Um menino perdeu-se numa aldeia e começou a chorar, rodeado de estranhos que tentavam ajudá-lo. Ninguém conseguia acalmá-lo. Até que, de repente, ouviu uma voz familiar ao longe. Era o seu pai. O menino levantou a cabeça, reconheceu a voz e correu na sua direção, seguro e tranquilo. Não precisou de explicações — bastou reconhecer quem o amava.

Assim é connosco. No meio de tantas vozes do mundo, somos chamados a reconhecer a voz do verdadeiro Pastor. Só Ele nos conduz à vida em plenitude.

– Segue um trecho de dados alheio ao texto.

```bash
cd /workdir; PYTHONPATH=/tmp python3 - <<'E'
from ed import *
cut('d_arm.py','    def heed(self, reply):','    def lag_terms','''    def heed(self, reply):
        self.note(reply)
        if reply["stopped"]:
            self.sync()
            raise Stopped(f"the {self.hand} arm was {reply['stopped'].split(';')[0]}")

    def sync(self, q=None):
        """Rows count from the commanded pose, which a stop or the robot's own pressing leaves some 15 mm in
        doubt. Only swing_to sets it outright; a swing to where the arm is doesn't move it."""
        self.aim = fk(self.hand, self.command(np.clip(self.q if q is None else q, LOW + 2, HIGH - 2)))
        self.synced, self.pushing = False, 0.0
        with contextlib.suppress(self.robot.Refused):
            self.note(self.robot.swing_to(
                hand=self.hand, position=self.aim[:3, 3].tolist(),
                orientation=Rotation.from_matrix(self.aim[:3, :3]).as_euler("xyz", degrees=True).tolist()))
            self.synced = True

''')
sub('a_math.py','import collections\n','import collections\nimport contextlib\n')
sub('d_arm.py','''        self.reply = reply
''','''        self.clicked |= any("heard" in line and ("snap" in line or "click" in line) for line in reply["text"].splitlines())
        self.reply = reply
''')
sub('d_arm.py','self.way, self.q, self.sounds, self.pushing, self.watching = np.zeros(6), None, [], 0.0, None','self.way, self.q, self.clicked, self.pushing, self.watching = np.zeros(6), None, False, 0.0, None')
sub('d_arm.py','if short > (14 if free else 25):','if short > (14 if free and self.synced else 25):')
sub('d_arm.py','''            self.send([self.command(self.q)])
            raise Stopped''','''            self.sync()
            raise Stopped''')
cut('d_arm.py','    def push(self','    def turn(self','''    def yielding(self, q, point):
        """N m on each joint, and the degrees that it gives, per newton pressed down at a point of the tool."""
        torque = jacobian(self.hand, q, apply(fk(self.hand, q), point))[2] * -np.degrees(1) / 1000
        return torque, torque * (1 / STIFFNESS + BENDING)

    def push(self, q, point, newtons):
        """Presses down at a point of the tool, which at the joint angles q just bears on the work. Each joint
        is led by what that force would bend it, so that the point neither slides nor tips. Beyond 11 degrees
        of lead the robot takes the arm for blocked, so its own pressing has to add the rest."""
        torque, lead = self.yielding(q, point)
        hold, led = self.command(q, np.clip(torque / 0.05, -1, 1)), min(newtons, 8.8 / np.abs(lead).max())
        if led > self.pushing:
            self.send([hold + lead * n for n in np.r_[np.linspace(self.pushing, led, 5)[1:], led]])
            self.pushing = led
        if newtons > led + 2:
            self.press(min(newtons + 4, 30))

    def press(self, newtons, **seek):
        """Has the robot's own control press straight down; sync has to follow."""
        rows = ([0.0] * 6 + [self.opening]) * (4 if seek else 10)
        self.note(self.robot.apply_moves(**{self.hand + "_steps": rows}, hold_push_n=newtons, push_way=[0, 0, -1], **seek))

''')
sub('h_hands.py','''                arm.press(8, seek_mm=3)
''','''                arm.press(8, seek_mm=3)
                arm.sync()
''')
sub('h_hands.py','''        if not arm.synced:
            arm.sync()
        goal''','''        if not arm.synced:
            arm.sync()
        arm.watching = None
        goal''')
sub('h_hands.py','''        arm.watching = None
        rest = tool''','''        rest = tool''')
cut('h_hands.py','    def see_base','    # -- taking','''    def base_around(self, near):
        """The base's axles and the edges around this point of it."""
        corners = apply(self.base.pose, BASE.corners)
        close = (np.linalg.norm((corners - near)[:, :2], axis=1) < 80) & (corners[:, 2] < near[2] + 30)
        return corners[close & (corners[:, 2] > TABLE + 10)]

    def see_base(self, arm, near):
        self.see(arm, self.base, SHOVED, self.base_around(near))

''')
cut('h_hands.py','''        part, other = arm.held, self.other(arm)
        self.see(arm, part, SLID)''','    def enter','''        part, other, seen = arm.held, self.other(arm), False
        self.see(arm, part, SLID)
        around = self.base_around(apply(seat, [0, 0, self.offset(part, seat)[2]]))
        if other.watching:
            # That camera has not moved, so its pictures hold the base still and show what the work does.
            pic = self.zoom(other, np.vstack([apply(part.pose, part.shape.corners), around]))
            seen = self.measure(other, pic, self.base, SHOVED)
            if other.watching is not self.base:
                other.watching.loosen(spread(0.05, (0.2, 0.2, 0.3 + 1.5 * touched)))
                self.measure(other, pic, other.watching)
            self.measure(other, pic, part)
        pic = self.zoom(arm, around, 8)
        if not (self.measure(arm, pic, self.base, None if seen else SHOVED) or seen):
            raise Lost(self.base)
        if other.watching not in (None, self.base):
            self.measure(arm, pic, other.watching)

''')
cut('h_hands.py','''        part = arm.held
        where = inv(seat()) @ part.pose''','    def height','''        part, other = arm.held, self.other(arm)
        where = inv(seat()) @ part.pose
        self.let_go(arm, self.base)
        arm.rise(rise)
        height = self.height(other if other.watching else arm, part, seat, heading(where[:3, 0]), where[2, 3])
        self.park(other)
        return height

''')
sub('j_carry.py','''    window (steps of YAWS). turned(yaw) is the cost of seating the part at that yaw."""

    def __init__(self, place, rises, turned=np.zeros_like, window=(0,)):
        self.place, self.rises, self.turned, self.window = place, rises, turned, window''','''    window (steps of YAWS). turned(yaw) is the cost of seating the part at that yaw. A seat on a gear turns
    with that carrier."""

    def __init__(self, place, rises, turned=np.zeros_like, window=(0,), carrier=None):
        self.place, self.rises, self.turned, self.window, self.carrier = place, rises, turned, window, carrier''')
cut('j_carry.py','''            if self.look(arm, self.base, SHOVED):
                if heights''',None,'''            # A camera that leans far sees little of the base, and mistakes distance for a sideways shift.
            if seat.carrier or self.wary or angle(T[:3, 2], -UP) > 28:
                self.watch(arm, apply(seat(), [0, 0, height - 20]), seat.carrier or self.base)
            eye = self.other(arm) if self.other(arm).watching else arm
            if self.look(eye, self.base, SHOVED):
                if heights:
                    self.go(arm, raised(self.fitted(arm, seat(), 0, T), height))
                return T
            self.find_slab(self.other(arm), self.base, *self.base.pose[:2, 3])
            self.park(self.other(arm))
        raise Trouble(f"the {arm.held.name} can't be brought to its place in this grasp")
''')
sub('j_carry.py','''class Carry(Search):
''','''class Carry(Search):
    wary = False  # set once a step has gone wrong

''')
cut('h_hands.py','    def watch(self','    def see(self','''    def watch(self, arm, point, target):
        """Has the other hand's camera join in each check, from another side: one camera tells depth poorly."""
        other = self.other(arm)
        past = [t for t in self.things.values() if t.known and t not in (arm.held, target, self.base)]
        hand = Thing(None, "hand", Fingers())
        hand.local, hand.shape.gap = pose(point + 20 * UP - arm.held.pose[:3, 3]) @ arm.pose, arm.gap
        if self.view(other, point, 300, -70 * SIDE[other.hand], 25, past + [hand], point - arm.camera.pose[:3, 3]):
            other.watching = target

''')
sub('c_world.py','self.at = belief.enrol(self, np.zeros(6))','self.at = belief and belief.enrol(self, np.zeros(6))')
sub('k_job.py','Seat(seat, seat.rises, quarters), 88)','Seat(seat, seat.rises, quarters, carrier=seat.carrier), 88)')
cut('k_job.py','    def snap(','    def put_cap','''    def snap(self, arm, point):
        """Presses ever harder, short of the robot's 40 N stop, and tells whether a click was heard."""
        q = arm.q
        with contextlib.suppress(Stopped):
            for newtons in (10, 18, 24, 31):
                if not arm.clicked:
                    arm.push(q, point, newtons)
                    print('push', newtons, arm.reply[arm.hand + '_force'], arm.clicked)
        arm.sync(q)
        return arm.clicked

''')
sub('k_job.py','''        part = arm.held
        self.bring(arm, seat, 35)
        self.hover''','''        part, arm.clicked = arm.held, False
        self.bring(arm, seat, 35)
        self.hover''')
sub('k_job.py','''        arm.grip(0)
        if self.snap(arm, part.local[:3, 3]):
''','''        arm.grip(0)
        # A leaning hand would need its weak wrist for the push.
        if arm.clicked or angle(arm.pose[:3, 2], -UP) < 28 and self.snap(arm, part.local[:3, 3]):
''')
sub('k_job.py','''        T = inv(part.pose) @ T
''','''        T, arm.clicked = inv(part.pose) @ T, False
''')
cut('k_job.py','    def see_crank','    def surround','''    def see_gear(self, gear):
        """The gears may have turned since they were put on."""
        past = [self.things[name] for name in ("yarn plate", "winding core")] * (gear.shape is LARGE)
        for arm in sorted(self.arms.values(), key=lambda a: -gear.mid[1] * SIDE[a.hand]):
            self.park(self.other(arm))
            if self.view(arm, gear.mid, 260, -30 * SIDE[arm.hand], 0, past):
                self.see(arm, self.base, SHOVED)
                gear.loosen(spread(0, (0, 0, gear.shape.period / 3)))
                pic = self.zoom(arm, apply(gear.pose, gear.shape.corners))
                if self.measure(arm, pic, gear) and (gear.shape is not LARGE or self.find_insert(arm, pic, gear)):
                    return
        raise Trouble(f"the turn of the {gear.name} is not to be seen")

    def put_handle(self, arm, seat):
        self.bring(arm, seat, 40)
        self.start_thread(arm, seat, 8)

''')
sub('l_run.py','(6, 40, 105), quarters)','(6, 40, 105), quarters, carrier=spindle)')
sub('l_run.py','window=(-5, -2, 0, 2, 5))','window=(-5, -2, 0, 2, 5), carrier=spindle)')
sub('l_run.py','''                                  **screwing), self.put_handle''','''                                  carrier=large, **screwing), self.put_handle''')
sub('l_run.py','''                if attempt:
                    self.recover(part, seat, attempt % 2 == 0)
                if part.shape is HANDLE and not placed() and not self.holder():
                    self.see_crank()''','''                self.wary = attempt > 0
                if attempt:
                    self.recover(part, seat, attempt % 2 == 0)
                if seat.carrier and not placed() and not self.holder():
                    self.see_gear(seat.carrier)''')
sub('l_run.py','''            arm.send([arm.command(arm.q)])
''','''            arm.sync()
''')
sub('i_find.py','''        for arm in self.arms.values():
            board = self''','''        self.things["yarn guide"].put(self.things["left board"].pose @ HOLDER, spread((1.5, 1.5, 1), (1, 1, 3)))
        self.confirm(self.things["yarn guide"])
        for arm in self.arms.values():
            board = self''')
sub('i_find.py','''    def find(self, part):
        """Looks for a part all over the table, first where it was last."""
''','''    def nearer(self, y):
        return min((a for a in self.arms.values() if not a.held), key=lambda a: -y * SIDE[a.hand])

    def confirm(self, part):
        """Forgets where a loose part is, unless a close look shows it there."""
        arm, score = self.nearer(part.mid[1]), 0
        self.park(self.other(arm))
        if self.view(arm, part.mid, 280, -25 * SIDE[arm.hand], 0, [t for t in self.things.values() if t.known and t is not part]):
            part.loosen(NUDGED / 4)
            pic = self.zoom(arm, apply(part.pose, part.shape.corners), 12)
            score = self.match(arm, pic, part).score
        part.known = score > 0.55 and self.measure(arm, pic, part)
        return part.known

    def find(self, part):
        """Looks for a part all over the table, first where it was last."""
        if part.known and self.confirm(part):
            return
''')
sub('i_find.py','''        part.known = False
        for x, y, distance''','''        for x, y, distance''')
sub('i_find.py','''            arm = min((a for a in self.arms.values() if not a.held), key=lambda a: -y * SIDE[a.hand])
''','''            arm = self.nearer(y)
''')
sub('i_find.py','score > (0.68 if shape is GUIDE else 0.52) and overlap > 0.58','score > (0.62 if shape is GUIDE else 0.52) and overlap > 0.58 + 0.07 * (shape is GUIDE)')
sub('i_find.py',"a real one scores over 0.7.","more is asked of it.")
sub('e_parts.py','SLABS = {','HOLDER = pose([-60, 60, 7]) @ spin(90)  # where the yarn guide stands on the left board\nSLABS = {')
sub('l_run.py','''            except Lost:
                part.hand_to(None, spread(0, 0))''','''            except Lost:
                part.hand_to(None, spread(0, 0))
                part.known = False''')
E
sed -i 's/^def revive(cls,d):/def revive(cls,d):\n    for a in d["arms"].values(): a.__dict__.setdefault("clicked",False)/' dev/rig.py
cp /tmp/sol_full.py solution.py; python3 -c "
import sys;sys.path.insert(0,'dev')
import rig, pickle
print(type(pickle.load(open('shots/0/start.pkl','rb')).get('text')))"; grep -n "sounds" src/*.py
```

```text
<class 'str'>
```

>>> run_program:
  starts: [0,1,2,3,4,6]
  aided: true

Neste dia, a Igreja convida-nos também a rezar pelas vocações: sacerdotais, religiosas e missionárias. Precisamos de homens e mulheres que escutem a voz do Senhor e tenham coragem de dizer “sim”.

Peçamos ao Senhor:

que continue a chamar muitos para O servir na Igreja; 

que os jovens tenham coração disponível para escutar; 

e que todos nós sejamos, à nossa medida, sinais do Bom Pastor para os outros. 

Que Jesus Cristo, o Bom Pastor, nos conduza sempre e nos dê vida em abundância.

Domingo III da Pascoa (Ano A)

Irmãos e irmãs,

O Evangelho de hoje coloca-nos a caminho com dois discípulos desiludidos. Iam para Emaús com o coração pesado, porque as suas esperanças pareciam ter morrido com Jesus. E, no entanto, é precisamente nesse caminho de fuga, de dúvida e de tristeza, que o Senhor ressuscitado se aproxima.

Também nós, muitas vezes, fazemos este caminho: quando algo falha, quando a fé esmorece, quando não compreendemos os acontecimentos. Pensamos que Deus está ausente. Mas o Evangelho recorda-nos: Jesus caminha connosco, mesmo quando não O reconhecemos.

Primeiro, Ele escuta. Pergunta: “Que palavras são essas que trocais pelo caminho?” Deus não impõe, escuta o nosso coração. Depois, ilumina: explica as Escrituras e dá sentido ao sofrimento. E, finalmente, revela-Se ao partir do pão.

É aqui que tudo muda. Os discípulos dizem: “Não ardia o nosso coração?” O encontro com Cristo transforma a tristeza em alegria, a fuga em missão. Levantam-se e regressam a Jerusalém.

Este é o caminho cristão:

• Caminhar com Jesus, mesmo sem O reconhecer; 

• Deixar que a Sua Palavra aqueça o nosso coração; 

• Encontrá-Lo na Eucaristia; 

• E voltar, com alegria, para anunciar que Ele está vivo. 

Peçamos hoje a graça de O reconhecer na nossa vida, especialmente quando pensamos que Ele está distante. Porque Ele nunca deixou de caminhar ao nosso lado.